Soms denk ik dat ik onder een steen leef. En dat terwijl ik mijzelf toch best bij de tijd vind. Ik weet van de wereldschokkende uitslag van het Brexit-referendum, ik ben op de hoogte welk voetballand zich de komende vier jaar Europees Kampioen mag noemen, ik heb geïnteresseerd gekeken naar de informatie over de Juno-expeditie naar Jupiter, ik heb verbijsterd gekeken naar de gebeurtenissen in Nice en ik kan (bijna) alle namen van onze ministers opsommen. Maar Ellen Deckwitz? Van haar had ik nog nooit gehoord.
Gelukkig is daarin nu verandering gekomen. Zij heeft namelijk een heel leuk boekje geschreven over poëzie met als titel Olijven moet je leren lezen, uitgeven bij Atlas Contact. Deze titel, met de ondertitel Een cursus genieten van poëzie, geeft al aan dat het hier gaat om een inspirerende aansporing om je niet te laten afschrikken door poëzie, maar juist de moeite te nemen om gedichten te leren lezen. Stap voor stap. Vanuit verschillende invalshoeken neemt zij de lezer mee in deze wereld.

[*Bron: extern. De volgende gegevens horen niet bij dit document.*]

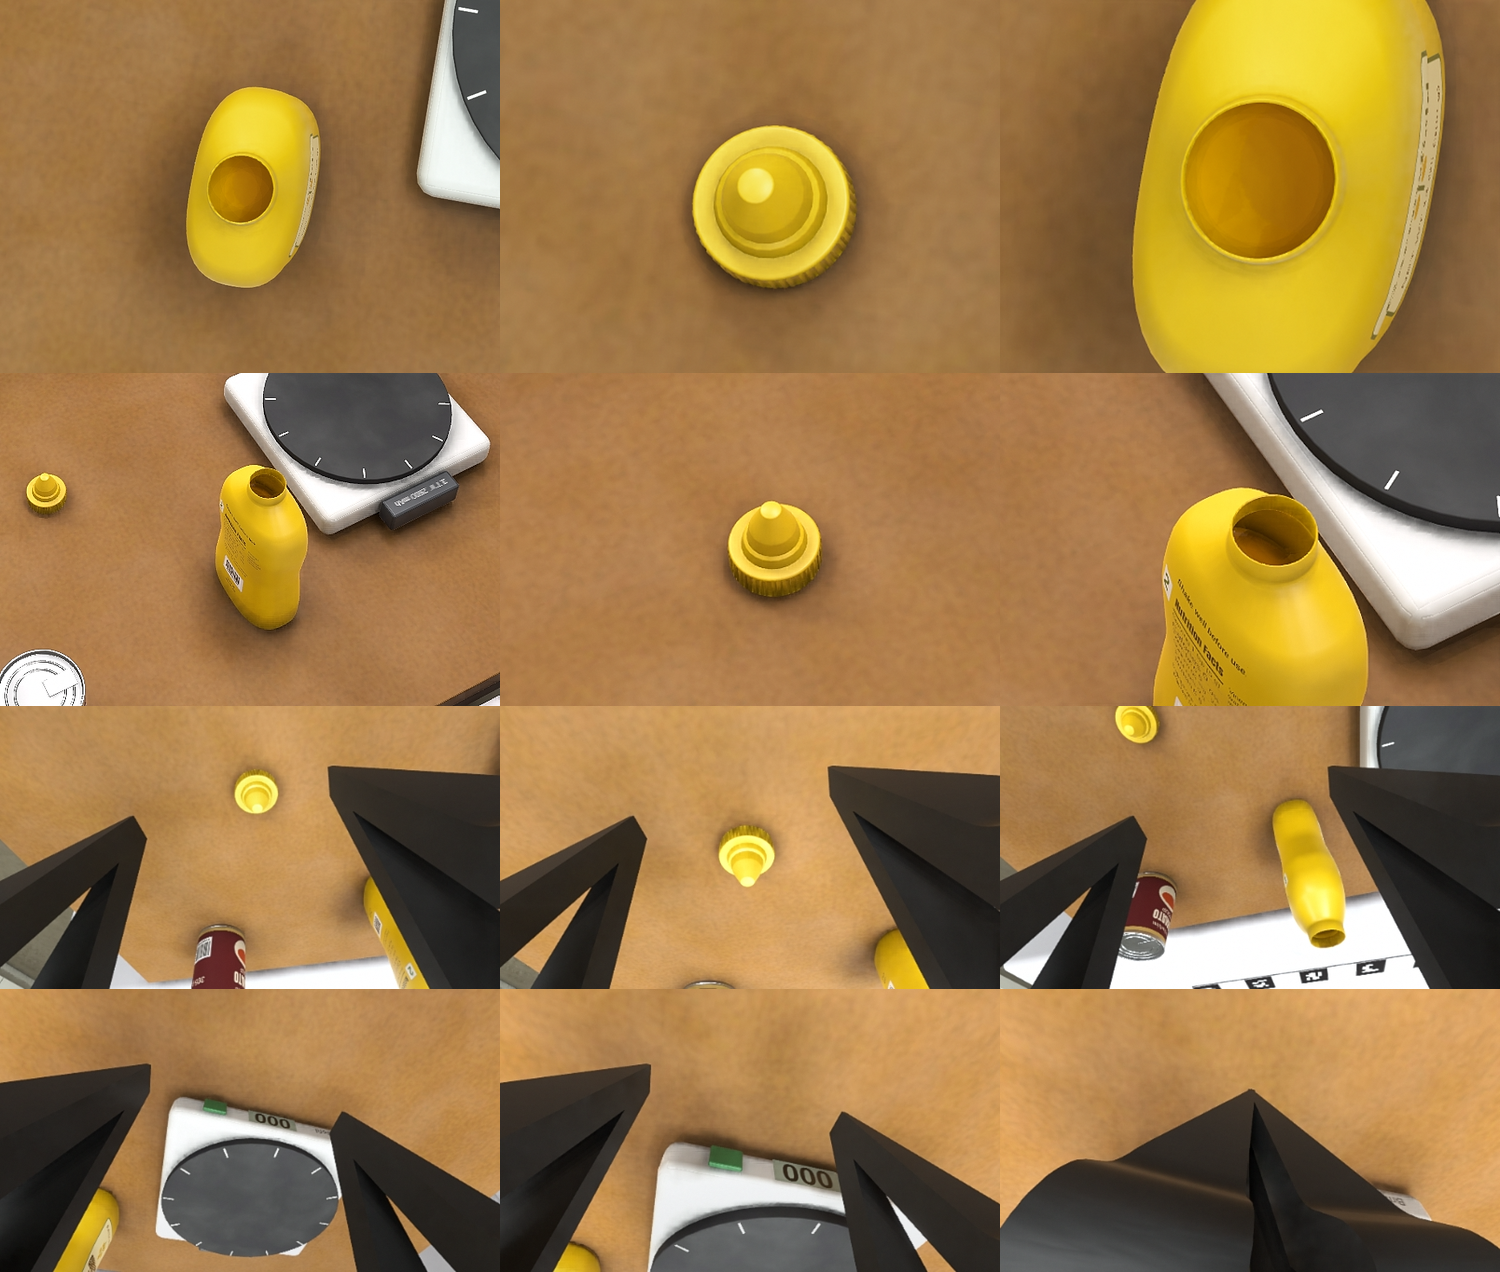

Dit doet zij op een prettig leesbare, aansprekende manier en zo vanzelfsprekend dat je bij jezelf inderdaad denkt: waarom ook niet? Waarom zou ik niet de inspanning leveren om mij te verdiepen (en daarmee mogelijk te verliezen) in poëzie? Deckwitz waarschuwt in de inleiding dat poëzie méér kan betekenen en veroorzaken dan je vooraf verwacht. Bij deze waarschuwing wil ik nog toevoegen: in elk hoofdstuk geeft zij tips over gedichten, gedichtenbundels en bloemlezingen. Voor je het weet heb je een ellenlange lijst meegeschreven, omdat alles zo enthousiast wordt gebracht 🙂
Ik merk bij mijzelf dat het allerbelangrijkste ingrediënt om poëzie te kunnen lezen en waarderen, rust is. Als ik een roman lees, heb ik vaak een zekere gejaagdheid om dóór en dóór te lezen. Dit is natuurlijk ook wel afhankelijk van het genre. Een spannende thriller smeekt er als het ware om snel uitgelezen te worden, terwijl een zorgvuldig gestileerde roman ook in een rustiger tempo verwerkt kan worden. Maar in alle gevallen waarbij een verhaallijn de rode draad is, is dóórlezen bijna een automatisme. Dus als ik een gedichtenbundel in handen heb, moet ik mijzelf bewust beperkingen opleggen: niet meer dan 10 per dag (Deckwitz geeft hiervoor in hoofdstuk 11 over vakantieplannen en -invulling nog een hilarische onderbouwing). En herlezen is geen blijk van een slecht geheugen of concentratieverlies, nee, herlezen geeft juist een verdieping aan de ervaring.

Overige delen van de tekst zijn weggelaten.